When questioning former Massachusetts Gov. Mitt Romney, Stephanopoulos, a former senior advisor in the administration of Democratic President Bill Clinton, premised some inquiries on the assertion — offered without supporting facts — that Romney’s job-creation statistics were inaccurate.

“Now, there have been questions about that calculation of 100,000 jobs. So if you could explain it a little more,” Stephanopoulos asked Romney of the former governor’s claims about jobs created by companies he has helmed. “I’ve read some analysts who look at it and say that you’re counting the jobs that were created but not counting the jobs that were taken away. Is that accurate?”

“No, it’s not accurate,” Romney bluntly responded. “It includes the net of both. I’m a good enough numbers guy to make sure I got both sides of that.”

Stephanopoulos did not cite any analysts by name.

In another line of questioning, Stephanopoulos asked Romney if he believes “that states have the right to ban contraception, or is that trumped by a constitutional right to privacy?”

Romney responded by questioning Stephanopoulos’ logic and his choice to raise a hypothetical situation that would never happen.

“You’re asking — given the fact that there’s no state that wants to do so, and I don’t know of any candidate that wants to do so — you’re asking could it constitutionally be done?” Romney asked, with a hint of incredulity.

Stephanopoulos, undeterred, pressed Romney again: “I’m asking you, do you believe that states have that right or not?”

Amid a chorus of “boos” from the audience, Romney again parried the impossible hypothetical.

“George, I don’t know whether a state has a right to ban contraception,” Romney responded. “No state wants to. I mean, the idea of you putting forward things that states might want to do that no state wants to do, and asking me whether they could do it or not, is kind of a silly thing, I think.”

The audience applauded. (RELATED: Romney, largely unchallenged, behaves like he’s already won GOP nomination)

Stephanopoulos also made a point of hammering Texas congressman Ron Paul about decades-old newsletters, published under Paul’s name, which contained racially sensitive statements.

Paul responded that “it’s been explained many times, and everything was written 20 years ago, approximately, that I did not write.”

Paul also claimed Martin Luther King was one of his personal heroes, and insisted that he was “the only one up here … that understands true racism in this country is in the judicial system. And it has to do with enforcing the drug laws.”

“Look at the percentages,” he continued. “The percentage of people who use drugs are about the same with blacks and whites. And yet the blacks are arrested way disproportionately.

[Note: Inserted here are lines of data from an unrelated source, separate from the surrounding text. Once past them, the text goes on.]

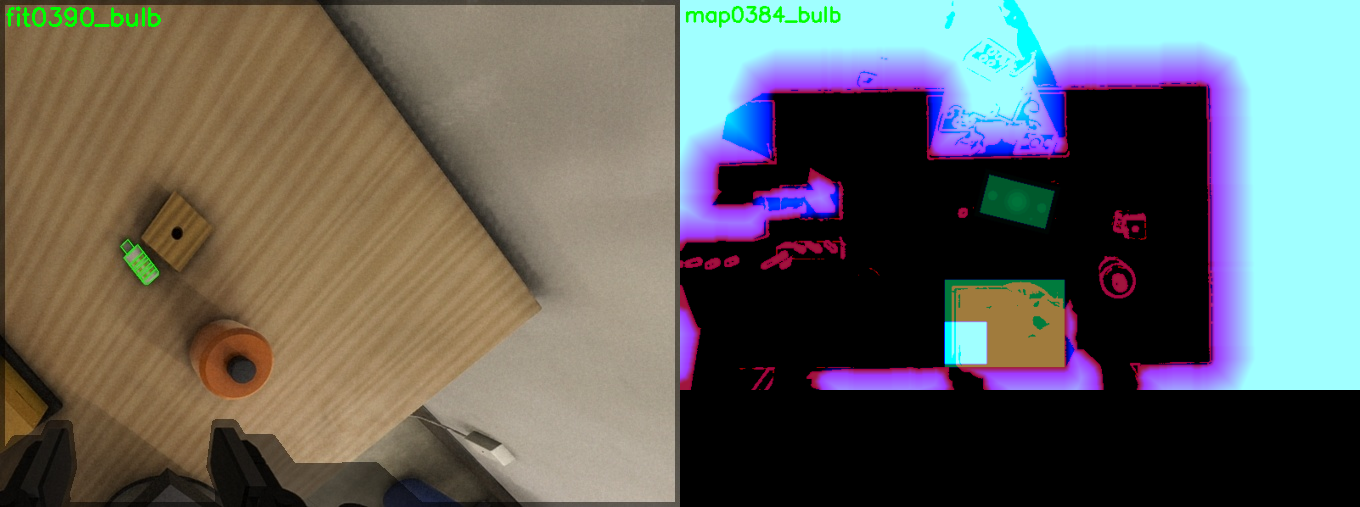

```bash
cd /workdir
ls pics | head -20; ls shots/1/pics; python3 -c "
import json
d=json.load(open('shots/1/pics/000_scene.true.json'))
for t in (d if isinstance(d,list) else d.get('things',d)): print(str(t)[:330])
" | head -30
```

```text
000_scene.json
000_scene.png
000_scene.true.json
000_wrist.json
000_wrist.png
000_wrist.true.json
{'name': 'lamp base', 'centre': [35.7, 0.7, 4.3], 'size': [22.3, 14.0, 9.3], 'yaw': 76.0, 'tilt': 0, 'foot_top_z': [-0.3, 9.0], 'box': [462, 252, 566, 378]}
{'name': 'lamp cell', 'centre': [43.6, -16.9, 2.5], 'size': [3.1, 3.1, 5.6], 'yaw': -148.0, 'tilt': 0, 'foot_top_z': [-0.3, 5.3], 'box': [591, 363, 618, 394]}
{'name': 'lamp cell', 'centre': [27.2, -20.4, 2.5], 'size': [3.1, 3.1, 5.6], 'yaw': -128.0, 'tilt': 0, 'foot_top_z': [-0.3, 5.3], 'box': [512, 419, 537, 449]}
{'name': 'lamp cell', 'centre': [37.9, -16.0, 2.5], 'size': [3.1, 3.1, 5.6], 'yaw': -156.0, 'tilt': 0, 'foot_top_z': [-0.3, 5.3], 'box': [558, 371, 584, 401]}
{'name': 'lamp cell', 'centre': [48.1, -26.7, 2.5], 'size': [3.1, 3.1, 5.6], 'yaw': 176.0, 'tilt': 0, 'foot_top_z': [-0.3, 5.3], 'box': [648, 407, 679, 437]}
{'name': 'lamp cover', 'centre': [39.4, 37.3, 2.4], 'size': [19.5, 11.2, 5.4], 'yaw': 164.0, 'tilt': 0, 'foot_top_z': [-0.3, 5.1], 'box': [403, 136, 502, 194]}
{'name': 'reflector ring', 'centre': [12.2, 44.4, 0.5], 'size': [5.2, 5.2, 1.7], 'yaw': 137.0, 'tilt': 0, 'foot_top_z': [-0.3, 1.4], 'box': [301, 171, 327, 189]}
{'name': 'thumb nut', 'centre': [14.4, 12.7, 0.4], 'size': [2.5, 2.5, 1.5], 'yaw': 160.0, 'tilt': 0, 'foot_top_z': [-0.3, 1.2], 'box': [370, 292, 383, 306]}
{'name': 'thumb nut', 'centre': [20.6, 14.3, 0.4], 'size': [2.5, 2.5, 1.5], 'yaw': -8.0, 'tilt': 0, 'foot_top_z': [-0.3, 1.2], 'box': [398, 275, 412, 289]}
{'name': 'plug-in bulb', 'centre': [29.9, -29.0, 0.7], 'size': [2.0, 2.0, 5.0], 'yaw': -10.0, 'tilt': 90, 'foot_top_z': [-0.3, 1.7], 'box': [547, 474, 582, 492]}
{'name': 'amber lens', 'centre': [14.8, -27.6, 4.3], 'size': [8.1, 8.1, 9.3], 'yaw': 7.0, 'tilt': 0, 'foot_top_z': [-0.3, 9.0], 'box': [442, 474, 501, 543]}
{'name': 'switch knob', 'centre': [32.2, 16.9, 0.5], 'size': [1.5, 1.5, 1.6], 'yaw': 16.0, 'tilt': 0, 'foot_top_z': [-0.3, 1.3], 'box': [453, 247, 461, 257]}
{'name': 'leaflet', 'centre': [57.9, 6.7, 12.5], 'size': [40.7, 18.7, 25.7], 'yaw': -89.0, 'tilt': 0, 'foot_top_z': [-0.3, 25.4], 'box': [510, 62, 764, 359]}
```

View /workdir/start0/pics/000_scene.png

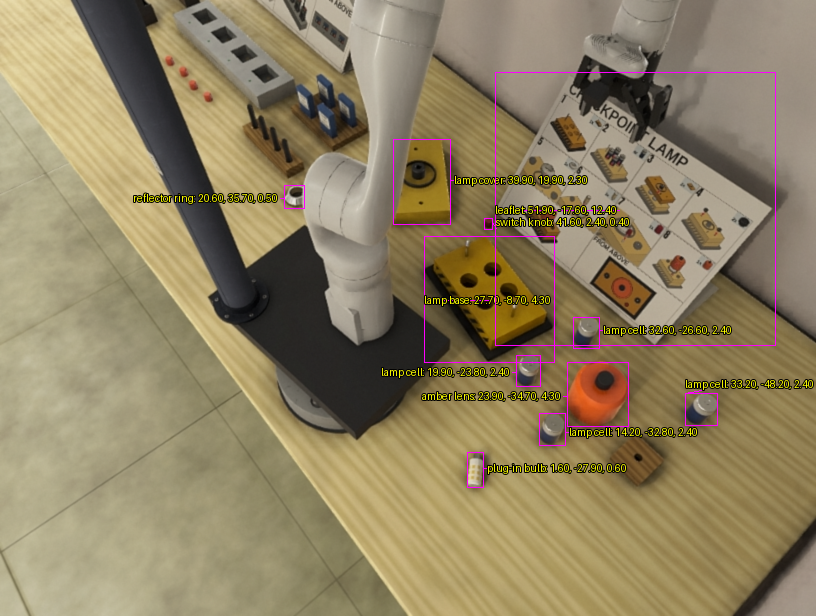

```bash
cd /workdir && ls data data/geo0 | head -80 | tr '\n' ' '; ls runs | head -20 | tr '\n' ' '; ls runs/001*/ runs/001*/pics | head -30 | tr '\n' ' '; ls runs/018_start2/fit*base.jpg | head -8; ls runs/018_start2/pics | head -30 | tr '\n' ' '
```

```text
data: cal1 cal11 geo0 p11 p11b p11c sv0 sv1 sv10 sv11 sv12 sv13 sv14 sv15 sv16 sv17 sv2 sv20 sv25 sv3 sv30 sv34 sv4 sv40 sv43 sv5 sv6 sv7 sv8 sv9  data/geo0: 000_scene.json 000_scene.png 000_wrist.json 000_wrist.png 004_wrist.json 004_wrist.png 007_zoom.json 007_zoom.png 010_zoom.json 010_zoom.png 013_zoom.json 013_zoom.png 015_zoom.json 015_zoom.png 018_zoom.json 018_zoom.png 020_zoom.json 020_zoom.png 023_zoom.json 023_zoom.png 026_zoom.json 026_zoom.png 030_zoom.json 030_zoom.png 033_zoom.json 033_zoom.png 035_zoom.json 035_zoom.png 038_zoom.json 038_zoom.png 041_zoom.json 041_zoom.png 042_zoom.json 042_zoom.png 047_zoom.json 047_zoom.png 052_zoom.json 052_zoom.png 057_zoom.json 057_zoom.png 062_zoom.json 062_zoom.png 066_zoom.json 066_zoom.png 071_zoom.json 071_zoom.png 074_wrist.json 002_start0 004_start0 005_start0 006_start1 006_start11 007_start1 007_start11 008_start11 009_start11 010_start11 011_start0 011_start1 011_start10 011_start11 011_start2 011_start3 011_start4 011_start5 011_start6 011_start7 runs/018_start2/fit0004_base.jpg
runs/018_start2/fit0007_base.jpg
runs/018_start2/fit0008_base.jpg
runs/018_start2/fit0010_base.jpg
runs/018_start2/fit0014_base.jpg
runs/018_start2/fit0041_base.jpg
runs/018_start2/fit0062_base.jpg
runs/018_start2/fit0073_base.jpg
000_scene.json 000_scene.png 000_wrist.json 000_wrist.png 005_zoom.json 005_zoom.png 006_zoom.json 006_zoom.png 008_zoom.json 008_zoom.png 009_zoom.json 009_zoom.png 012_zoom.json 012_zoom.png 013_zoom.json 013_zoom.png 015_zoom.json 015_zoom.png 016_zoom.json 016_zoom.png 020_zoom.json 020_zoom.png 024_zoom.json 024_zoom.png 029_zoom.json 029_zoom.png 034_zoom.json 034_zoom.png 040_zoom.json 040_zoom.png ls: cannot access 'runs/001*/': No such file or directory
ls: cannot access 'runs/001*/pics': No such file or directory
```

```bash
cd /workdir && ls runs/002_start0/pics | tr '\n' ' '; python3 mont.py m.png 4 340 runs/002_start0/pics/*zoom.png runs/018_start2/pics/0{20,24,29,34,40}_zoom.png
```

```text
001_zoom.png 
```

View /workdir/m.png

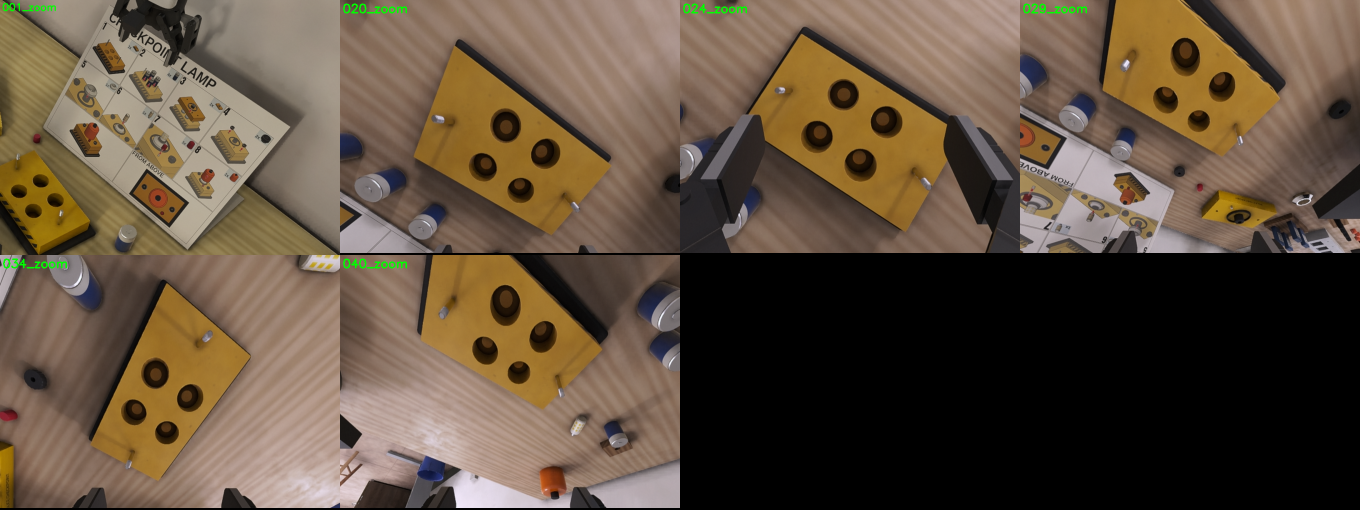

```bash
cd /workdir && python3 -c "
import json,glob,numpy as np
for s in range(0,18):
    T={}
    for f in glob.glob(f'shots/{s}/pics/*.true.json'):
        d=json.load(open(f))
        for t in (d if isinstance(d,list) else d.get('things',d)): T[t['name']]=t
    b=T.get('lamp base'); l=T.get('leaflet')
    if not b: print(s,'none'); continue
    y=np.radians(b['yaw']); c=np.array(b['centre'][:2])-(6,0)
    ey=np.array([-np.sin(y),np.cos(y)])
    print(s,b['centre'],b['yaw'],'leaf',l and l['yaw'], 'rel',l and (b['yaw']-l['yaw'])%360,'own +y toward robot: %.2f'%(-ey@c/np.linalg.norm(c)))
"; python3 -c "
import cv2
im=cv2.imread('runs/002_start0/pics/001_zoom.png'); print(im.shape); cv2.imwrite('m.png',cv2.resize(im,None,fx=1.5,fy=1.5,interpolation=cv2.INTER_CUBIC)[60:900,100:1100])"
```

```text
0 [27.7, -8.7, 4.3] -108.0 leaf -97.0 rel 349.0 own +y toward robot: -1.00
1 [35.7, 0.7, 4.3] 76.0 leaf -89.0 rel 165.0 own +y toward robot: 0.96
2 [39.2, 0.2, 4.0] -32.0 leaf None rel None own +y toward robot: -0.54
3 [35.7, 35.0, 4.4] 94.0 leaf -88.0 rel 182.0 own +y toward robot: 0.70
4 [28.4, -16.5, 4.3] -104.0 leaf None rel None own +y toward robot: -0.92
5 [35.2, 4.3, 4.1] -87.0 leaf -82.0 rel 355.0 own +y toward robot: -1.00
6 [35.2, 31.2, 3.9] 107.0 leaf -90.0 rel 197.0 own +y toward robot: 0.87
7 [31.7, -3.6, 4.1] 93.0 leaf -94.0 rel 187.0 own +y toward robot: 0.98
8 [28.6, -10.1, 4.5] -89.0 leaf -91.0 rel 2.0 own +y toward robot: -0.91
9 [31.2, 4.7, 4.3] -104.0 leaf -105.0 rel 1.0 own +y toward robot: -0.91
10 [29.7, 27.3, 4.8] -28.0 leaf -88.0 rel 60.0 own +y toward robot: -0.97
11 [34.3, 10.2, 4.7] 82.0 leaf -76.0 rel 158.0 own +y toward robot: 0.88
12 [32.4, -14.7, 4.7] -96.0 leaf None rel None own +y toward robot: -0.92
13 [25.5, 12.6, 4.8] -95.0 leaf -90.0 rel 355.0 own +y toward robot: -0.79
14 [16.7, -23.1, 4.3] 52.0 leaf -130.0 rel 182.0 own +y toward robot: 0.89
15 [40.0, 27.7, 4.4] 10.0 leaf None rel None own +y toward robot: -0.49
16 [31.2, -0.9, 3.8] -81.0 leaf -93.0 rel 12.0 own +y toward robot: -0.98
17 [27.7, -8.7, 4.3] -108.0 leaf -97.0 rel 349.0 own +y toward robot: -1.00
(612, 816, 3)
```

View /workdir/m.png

They’re prosecuted and imprisoned way disproportionately … How many times have you seen a white rich person get the electric chair or get, you know, execution?”

Brent Bozell, president of the conservative Media Research Center, told The Daily Caller that Stephanopoulos’ questions about Paul’s newsletters indicates a double standard. “Stephanopoulos asking Paul about newsletters 20 years ago — again,” Bozell said. “How often does he hit Obama with Jeremiah Wright?”

Bozell added, too, that Stephanopoulos was the “Chief Democrat Spinmeister in ’92.”

“It’s 2012 and nothing’s changed,” he said.

Gingrich and Romney both took jabs at liberal media elites during the debate.

“I just want to raise a point about the news media bias,” Gingrich said after a rhetorical skirmish about gay marriage. “You don’t hear the opposite question asked.

“Should the Catholic Church be forced to close its adoption services in Massachusetts because it won’t accept gay couples, which is exactly what the state has done? Should the Catholic Church be driven out of providing charitable services in the District of Columbia because it won’t give in to secular bigotry? Should the Catholic Church find itself discriminated against by the Obama administration on key delivery of services because of the bias and the bigotry of the administration?”

“The bigotry question goes both ways,” Gingrich added. “And there’s a lot more anti-Christian bigotry today than there is concerning the other side. And none of it gets covered by the news media.”

Romney seconded Gingrich. “As you can tell, the people in this room feel that Speaker Gingrich is absolutely right and I do too,” Romney said after the former speaker’s comments earned him a loud applause.

UPDATE 3:05 p.m. on Sunday, Jan. 8:

When The Daily Caller asked for the network’s thoughts on Stephanopoulos’ performance during the debate Saturday night, a spokeswoman for ABC News refused to comment.

“ABC has no comment,” spokeswoman Michelle Levi said in an email.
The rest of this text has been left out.